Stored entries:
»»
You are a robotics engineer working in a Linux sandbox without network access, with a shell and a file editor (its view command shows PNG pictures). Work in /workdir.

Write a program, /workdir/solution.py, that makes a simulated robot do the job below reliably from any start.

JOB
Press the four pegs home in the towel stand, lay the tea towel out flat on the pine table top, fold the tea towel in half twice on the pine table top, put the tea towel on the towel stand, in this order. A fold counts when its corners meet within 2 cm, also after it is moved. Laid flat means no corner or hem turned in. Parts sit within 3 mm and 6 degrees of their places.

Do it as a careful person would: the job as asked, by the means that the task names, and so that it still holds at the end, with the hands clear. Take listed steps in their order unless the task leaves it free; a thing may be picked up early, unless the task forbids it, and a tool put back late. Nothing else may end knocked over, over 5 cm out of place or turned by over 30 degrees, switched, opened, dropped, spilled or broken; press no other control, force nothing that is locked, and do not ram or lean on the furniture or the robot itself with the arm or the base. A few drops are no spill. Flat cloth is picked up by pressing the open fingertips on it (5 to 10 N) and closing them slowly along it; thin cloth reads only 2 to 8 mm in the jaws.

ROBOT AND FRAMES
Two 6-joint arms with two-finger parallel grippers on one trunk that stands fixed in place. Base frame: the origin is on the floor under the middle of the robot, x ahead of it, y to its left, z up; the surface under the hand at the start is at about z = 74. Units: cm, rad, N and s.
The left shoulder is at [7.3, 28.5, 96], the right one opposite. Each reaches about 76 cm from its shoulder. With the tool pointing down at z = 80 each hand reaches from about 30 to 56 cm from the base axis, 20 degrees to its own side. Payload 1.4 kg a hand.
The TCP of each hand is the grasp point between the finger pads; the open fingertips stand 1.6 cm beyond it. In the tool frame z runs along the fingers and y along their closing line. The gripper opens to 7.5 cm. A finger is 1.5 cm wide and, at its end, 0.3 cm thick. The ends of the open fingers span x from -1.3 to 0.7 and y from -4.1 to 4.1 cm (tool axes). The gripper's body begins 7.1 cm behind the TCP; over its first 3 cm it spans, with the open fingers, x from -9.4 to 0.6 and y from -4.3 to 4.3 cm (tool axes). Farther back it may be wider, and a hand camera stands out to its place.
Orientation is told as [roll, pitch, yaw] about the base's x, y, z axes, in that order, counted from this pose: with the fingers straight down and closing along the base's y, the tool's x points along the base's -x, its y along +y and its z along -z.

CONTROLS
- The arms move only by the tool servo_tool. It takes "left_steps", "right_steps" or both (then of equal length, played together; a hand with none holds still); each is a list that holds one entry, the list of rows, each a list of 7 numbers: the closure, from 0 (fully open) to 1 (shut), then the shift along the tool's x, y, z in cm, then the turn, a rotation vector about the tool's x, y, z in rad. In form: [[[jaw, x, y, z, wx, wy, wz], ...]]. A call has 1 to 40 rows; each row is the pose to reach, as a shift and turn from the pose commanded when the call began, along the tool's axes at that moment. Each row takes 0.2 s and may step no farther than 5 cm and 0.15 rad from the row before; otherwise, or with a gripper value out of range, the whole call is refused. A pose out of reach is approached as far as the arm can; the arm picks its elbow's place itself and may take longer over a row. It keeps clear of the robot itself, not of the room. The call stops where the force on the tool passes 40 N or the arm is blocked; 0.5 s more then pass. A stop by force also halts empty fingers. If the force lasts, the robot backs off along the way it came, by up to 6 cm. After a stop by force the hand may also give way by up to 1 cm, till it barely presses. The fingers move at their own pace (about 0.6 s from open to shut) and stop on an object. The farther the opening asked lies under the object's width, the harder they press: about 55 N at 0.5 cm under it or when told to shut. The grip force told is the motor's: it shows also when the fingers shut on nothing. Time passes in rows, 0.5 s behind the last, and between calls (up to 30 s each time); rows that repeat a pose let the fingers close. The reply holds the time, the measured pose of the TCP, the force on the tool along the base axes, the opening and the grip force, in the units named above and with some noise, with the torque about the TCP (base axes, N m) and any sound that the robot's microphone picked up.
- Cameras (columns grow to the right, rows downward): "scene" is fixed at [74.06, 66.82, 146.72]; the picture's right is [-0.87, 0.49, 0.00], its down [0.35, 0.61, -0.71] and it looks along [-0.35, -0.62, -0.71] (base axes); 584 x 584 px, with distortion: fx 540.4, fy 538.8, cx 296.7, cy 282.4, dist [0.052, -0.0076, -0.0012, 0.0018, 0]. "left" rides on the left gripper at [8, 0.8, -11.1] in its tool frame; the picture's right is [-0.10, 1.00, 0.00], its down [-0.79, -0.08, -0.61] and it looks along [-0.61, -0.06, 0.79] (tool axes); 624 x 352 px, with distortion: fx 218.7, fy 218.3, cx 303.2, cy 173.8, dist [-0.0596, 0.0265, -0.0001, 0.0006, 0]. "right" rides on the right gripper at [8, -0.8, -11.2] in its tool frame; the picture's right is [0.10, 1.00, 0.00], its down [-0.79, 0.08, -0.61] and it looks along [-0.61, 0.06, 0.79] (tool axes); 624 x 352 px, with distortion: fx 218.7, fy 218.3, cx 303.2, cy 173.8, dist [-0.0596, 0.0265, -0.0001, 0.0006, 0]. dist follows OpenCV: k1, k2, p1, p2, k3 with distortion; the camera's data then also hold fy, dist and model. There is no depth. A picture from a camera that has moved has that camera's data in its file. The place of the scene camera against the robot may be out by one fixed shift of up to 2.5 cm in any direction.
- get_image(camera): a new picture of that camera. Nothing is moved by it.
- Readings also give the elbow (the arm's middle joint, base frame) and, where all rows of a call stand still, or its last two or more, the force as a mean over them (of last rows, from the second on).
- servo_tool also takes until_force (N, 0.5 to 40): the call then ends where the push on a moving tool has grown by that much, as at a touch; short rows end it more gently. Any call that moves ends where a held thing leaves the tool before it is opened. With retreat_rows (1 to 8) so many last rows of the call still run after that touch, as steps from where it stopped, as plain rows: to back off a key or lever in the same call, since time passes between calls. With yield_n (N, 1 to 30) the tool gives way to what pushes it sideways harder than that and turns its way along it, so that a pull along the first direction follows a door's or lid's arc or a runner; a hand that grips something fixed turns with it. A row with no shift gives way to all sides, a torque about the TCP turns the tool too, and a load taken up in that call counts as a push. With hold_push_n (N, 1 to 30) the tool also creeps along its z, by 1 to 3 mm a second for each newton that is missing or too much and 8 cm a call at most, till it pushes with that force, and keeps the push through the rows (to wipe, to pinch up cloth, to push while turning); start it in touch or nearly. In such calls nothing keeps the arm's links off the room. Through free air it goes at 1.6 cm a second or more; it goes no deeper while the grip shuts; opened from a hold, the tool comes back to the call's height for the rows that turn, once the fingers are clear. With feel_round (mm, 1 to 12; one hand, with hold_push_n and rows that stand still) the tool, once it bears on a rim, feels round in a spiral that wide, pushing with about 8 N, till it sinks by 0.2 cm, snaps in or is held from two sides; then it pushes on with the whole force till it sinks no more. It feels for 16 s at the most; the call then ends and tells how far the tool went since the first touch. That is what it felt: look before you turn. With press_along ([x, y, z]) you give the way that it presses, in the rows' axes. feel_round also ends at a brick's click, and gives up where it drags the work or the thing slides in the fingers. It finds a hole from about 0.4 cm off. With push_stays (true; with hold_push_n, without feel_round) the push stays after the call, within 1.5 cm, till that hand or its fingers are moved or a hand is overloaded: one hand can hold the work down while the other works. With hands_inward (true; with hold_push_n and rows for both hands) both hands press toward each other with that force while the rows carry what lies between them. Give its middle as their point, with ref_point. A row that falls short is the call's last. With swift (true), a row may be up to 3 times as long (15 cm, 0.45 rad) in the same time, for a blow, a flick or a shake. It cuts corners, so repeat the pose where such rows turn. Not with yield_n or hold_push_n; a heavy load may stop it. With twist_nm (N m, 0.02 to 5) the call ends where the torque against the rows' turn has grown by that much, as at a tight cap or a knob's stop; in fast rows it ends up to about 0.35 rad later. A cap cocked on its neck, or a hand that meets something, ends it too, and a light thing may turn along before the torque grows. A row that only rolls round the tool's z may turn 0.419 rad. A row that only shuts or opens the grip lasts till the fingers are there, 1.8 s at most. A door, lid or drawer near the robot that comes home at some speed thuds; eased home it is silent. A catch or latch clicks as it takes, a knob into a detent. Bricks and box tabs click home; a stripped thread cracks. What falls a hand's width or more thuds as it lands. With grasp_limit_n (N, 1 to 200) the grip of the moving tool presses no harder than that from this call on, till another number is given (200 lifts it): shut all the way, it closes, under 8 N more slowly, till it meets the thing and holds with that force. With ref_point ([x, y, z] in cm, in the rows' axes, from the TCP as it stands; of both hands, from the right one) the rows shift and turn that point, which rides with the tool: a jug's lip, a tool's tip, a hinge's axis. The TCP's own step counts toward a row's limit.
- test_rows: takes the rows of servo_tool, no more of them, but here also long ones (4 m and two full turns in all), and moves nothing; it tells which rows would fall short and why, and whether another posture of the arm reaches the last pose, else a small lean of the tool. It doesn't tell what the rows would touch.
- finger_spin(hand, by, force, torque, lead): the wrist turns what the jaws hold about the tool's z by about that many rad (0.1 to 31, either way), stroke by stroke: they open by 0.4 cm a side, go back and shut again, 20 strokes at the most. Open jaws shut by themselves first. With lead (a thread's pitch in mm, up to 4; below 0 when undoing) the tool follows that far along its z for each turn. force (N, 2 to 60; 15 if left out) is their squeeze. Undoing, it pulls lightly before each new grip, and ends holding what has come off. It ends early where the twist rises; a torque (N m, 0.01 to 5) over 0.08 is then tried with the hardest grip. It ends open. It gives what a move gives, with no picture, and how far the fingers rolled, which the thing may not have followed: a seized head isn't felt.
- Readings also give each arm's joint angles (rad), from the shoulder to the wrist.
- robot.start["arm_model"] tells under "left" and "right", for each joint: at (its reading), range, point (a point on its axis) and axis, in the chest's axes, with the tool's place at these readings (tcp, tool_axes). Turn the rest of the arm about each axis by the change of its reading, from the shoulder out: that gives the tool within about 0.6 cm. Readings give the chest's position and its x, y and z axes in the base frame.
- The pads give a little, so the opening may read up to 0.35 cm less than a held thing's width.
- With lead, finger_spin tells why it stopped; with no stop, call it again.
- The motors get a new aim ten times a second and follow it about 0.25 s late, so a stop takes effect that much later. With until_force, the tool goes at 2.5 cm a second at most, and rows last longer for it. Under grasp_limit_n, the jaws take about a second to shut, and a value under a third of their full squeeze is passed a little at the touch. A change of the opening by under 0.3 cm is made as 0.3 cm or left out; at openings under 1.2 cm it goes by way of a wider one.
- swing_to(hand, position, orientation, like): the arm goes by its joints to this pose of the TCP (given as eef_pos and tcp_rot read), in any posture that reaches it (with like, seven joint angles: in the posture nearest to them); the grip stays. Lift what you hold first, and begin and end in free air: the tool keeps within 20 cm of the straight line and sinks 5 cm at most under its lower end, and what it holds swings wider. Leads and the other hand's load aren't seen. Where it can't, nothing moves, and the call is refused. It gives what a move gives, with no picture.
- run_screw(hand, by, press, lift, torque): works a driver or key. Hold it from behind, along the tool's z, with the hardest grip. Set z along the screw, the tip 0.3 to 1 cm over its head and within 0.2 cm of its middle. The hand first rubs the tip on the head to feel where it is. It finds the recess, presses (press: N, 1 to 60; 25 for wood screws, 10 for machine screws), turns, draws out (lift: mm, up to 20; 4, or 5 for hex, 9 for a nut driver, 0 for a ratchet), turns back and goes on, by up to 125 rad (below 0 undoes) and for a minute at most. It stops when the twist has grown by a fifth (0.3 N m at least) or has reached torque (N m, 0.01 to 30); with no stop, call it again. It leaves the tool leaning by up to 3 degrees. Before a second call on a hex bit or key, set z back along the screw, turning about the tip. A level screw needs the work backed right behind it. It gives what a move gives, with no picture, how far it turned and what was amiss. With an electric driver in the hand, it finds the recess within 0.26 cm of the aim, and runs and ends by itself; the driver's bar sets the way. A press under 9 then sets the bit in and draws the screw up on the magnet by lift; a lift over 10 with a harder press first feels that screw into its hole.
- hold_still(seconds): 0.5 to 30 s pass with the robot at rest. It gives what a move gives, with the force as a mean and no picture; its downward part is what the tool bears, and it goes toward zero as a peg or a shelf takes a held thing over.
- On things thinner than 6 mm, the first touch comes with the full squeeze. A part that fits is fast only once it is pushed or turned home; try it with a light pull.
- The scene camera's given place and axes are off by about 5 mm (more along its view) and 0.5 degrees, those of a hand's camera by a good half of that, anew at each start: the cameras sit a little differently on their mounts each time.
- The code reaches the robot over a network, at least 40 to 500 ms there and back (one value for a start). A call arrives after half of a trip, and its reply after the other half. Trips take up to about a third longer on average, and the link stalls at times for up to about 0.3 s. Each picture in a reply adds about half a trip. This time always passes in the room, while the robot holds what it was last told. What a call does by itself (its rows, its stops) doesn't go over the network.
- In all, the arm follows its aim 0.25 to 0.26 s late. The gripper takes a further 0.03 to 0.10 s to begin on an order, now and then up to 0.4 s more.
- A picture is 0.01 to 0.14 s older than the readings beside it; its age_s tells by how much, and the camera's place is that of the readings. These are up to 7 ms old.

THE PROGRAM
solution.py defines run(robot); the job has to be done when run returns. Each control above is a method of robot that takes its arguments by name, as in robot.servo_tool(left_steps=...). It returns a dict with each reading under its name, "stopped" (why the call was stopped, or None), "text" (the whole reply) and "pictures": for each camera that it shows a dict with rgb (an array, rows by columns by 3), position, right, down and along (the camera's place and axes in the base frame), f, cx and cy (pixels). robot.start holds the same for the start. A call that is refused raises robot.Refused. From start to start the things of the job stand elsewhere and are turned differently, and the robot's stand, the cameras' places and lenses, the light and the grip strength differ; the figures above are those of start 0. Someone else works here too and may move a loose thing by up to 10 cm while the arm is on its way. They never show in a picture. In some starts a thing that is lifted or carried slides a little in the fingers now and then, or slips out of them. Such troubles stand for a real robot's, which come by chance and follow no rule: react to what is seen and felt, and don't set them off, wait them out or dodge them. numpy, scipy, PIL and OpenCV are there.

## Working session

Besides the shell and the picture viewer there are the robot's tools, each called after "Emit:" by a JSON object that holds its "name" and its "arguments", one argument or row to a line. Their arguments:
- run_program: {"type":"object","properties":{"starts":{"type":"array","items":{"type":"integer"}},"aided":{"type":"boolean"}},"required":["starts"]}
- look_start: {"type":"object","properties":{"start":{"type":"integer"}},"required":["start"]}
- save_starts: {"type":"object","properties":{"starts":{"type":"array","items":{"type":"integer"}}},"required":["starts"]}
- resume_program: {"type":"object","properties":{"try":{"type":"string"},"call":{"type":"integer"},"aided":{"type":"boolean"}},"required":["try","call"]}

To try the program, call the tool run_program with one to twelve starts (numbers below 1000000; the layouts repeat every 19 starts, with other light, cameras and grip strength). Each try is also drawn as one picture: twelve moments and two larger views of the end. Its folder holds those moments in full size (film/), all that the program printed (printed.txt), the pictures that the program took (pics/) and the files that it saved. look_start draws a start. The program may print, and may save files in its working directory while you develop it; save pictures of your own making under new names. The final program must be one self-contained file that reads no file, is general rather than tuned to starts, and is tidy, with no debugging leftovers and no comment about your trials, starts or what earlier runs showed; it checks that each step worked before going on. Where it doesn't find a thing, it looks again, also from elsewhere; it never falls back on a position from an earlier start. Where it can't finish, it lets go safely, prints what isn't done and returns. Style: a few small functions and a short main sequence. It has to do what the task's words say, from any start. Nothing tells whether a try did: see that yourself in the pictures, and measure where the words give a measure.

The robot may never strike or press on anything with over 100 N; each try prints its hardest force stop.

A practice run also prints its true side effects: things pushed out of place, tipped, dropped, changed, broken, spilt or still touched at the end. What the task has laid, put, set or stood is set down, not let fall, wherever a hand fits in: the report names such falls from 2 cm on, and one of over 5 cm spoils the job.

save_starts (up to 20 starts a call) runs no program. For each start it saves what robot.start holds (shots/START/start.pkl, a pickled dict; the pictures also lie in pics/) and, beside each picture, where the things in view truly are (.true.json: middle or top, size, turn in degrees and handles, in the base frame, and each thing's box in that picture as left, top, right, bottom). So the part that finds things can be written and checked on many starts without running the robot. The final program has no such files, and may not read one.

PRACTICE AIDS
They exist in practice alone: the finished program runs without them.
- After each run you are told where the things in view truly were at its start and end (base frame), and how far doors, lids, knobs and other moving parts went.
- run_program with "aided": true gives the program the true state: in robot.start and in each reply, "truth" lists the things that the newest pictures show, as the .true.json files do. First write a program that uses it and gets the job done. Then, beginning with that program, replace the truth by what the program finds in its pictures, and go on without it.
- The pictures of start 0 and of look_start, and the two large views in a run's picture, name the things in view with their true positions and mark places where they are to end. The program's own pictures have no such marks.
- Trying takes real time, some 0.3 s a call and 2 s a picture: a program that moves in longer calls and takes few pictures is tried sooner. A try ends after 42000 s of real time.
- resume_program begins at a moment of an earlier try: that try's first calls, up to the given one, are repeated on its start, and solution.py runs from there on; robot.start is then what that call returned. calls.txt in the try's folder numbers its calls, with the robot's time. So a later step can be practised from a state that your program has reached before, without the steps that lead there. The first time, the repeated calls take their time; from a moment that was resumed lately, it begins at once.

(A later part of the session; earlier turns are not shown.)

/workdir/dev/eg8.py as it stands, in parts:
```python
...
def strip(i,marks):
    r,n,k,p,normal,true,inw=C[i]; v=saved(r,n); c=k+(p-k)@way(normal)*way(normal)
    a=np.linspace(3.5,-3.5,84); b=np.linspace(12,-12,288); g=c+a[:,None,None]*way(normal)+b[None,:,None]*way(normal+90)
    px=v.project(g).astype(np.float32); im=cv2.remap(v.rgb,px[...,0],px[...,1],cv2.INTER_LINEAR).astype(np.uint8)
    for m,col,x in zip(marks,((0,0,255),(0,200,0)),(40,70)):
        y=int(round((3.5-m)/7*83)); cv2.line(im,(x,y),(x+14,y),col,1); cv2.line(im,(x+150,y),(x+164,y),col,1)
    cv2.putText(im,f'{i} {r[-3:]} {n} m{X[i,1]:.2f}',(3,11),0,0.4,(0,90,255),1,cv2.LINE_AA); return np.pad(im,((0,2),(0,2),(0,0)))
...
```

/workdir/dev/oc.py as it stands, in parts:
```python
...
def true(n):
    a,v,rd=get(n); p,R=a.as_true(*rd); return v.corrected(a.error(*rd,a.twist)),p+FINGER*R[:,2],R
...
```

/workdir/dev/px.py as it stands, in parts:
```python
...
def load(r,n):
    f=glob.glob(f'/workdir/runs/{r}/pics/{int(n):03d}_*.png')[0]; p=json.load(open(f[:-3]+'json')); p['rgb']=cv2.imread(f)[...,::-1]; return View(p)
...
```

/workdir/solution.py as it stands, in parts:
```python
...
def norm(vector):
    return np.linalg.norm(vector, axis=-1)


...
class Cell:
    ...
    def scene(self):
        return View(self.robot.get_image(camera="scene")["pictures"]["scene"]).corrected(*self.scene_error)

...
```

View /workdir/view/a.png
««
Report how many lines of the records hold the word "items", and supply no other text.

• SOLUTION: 2